The EUR/USD currency pair is seeing a recovery towards the 1.0300 level during the European trading session on Friday, following a challenging start to the year. Despite the rebound, the outlook for EUR/USD remains bearish in the near term, with expectations centered around upcoming economic data.
On the first trading day of 2025, the pair faced significant downward pressure, plummeting to its lowest point in over two years at 1.0224. While a slight recovery has brought it back above 1.0300, technical indicators suggest that the bearish sentiment is likely to persist. This continued weakness has been largely driven by the strength of the U.S. dollar.
Recent labor statistics from the United States revealed a decrease in weekly Initial Jobless Claims, falling to 211,000 from 220,000 the previous week, outpacing market expectations. The positive labor data reinforced the dollar’s gains, further contributing to the pressure on the EUR/USD pair.
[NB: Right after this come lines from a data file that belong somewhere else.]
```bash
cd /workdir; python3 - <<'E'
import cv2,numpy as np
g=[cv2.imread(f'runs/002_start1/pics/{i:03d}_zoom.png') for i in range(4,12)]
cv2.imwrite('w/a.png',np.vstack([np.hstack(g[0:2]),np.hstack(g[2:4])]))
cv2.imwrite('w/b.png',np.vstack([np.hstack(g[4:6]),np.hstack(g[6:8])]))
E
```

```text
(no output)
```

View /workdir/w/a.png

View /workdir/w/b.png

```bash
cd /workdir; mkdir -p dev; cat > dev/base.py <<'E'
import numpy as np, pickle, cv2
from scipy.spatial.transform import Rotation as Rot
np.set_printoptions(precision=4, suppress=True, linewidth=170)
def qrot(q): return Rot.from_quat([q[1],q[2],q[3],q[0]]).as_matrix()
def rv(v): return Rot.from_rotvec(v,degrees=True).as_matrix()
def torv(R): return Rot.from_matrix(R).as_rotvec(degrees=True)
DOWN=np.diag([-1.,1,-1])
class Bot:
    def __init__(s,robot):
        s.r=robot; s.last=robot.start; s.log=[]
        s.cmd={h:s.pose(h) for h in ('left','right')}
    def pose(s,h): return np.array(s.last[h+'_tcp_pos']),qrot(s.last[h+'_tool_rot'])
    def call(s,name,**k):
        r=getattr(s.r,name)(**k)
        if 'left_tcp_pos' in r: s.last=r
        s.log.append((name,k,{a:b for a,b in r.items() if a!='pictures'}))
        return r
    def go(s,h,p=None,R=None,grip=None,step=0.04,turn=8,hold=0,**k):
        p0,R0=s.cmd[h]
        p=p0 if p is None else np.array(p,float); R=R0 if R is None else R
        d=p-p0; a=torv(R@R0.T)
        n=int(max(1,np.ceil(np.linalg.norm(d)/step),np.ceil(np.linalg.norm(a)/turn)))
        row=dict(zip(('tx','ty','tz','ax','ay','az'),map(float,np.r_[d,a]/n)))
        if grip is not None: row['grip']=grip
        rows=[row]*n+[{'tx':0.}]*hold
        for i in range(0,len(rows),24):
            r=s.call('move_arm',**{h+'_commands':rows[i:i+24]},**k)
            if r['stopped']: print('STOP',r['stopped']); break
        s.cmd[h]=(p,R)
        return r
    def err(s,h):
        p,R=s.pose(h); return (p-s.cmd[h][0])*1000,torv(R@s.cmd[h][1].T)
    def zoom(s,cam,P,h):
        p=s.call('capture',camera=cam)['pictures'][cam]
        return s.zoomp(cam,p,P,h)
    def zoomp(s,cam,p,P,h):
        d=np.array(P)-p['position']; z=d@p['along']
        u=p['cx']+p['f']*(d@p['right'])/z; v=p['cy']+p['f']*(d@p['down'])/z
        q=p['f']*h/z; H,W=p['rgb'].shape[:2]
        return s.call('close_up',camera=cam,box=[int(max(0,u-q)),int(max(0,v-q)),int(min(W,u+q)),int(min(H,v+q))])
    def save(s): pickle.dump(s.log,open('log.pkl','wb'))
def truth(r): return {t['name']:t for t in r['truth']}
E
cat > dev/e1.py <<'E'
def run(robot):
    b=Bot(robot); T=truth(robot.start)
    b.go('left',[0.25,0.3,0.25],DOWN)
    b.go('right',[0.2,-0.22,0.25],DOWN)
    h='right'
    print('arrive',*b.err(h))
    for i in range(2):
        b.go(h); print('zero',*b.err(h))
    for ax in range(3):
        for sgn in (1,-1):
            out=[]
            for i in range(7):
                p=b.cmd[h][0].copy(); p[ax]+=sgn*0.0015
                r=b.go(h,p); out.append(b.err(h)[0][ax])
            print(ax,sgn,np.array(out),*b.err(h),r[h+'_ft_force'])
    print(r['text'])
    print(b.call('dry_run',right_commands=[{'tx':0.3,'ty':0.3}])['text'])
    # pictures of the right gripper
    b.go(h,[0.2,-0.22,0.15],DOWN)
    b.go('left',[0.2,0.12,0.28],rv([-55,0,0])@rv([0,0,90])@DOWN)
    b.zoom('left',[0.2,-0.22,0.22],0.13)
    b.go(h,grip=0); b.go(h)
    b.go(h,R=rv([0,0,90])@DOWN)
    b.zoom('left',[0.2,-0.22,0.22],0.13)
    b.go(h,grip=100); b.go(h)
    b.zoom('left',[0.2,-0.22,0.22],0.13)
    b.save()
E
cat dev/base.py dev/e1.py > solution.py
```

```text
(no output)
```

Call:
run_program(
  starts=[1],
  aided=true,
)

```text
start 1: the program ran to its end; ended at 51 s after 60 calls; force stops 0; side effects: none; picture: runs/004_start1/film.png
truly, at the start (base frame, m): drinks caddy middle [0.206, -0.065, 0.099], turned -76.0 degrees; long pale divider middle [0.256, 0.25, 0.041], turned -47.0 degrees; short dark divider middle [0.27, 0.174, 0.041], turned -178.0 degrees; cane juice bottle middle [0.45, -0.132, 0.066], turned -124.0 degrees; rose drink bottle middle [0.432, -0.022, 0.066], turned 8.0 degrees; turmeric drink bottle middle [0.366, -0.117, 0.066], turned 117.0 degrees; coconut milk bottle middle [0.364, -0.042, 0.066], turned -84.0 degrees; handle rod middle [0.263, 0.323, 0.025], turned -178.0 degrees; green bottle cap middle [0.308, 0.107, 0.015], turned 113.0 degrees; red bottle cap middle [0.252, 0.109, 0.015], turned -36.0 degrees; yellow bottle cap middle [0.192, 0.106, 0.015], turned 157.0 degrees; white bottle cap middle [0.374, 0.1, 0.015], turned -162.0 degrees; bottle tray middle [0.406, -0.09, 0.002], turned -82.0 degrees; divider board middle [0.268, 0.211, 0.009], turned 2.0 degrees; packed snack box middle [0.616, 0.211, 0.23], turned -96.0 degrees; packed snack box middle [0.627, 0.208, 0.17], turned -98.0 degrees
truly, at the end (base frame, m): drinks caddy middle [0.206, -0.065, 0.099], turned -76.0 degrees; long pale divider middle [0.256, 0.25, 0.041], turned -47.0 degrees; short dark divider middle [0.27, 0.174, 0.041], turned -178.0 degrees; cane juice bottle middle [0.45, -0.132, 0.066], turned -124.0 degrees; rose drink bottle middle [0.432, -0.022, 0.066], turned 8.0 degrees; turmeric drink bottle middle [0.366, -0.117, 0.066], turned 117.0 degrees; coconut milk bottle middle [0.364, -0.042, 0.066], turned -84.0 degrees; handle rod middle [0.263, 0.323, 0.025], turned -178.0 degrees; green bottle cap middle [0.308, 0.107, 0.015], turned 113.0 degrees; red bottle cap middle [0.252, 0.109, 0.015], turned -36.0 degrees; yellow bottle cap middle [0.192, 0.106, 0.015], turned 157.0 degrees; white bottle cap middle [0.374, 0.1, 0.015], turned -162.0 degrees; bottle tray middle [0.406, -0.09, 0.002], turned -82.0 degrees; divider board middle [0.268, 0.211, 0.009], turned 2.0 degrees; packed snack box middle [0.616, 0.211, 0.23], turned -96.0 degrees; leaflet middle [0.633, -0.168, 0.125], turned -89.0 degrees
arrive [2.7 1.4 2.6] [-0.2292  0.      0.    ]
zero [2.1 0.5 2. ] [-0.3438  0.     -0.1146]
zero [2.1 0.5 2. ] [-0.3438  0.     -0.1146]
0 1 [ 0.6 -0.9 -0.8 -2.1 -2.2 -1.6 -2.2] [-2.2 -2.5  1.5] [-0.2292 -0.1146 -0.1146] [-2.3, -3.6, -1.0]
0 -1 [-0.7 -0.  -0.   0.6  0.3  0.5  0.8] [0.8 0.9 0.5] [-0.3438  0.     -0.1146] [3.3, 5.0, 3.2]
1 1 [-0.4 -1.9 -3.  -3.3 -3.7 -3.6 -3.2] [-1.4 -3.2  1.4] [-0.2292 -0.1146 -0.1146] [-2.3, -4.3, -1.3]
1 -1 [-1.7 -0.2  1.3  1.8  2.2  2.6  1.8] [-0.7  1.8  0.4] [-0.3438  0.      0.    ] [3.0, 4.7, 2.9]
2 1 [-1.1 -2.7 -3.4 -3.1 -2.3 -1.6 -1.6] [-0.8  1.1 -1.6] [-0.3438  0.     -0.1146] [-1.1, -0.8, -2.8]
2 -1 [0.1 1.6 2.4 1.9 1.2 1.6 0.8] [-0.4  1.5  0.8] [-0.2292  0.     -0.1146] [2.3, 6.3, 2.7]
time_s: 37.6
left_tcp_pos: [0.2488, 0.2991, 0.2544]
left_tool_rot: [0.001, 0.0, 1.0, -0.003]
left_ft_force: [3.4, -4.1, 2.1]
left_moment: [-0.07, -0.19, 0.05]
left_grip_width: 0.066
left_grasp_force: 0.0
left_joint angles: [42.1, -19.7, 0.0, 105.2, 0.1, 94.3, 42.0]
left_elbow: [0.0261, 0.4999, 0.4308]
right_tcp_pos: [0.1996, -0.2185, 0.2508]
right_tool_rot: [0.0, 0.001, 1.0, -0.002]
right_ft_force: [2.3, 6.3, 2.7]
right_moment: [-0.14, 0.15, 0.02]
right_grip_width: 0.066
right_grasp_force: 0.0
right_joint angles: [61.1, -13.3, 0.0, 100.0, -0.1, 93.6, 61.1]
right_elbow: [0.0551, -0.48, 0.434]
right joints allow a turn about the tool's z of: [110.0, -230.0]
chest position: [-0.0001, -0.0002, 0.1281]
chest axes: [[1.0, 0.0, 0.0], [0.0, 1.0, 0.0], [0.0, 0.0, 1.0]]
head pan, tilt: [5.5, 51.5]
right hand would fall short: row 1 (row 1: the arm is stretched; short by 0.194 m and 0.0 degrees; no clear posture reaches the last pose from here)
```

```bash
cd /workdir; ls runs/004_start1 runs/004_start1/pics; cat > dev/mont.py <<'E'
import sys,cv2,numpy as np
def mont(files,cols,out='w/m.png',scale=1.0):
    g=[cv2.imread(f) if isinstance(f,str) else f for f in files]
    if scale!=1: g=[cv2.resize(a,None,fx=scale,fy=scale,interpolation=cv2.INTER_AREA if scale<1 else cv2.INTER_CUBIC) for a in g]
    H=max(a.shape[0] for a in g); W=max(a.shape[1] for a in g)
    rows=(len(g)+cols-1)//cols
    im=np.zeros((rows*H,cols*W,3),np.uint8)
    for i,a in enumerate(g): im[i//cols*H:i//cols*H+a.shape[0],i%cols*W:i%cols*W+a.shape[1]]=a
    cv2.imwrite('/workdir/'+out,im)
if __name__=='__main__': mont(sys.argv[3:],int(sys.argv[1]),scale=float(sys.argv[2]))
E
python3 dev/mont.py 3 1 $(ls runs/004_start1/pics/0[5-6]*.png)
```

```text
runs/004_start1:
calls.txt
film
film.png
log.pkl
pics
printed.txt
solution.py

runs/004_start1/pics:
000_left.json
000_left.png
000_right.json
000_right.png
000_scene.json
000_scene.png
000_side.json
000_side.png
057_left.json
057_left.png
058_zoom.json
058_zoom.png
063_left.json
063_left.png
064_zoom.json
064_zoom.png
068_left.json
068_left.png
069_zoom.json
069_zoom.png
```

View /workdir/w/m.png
Additionally, cautious market sentiment has added to the downward momentum.
Traders will be attentive to the forthcoming ISM Manufacturing Purchasing Managers Index (PMI) data for December, which is anticipated to reflect a continuation of the previous month’s reading at 48.4. Experts will also examine the inflation component, the Prices Paid Index, expected to increase from 50.3 to 51.7. A stronger-than-expected inflation figure could bolster the dollar, complicating the situation for the EURO . Conversely, a disappointingly low PMI could lead to a reversal in momentum for the currency pair.
From a technical perspective, the Relative Strength Index (RSI) on the 4-hour chart has shown improvement, moving above the 30 mark from a low of near-20, indicating that while a correction may have occurred, the overall bearish trend remains intact. Resistance levels are identified at 1.0300 and 1.0350, while support is noted at 1.0240 and eventually at 1.0200 and 1.0160.